The deal represents another landmark issuance for the continent, following the $2 billion debt issue from Kenya earlier this year, one the largest ever debut issuances in Africa. Linklaters also advised on this transaction.
Richard O’Callaghan, Capital Markets partner at Linklaters, said: “Frontier-market countries have really ramped up global debt sales this year, taking advantage of investor appetite for higher returns before the Federal Reserve looks potentially to raise interest rates next year.”
Cecil Quillen, US Capital Markets partner, commented: “We saw strong demand for African sovereign paper with Kenya’s debut sovereign bond earlier this year and this deal shows that the desire for exposure to some of the fastest growing markets in Africa hasn’t waned.”
The issue will take bond sales for the frontier portion of the market this year to a record-high $40bn, according to Dealogic data.
Andrew Jones, Head of Linklaters’ Africa Group, noted: “2014 has been a stand out year for capital raisings across all regions in Africa, with high activity levels across equity and debt capital markets, syndicated and term lending and project finance.
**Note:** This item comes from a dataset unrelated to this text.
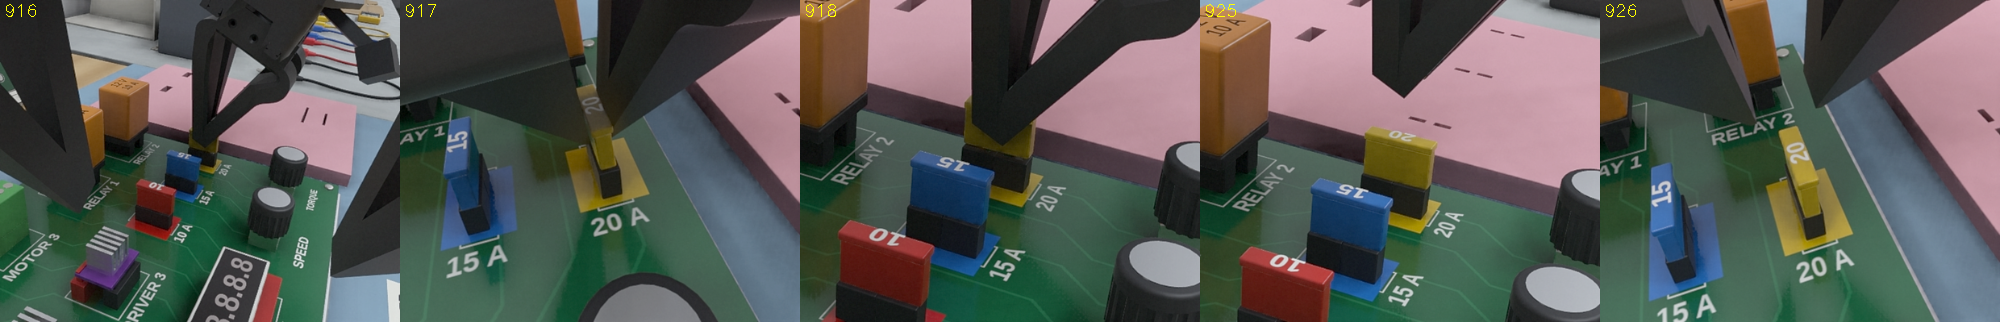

It has been particularly pleasing to for us, as transaction advisers, to see such a broad range of sources of liquidity being accessed including: trading house lending, Islamic financing alongside ECA and local financing for large scale projects, local/international acquisition financing packages and dual listing solutions.”
The Linklaters team was led by UK Capital Markets partner Richard O’Callaghan and US Capital Markets partner Cecil Quillen and included associates Rob Ludwig, Cate Dean and Burc Ozcelik.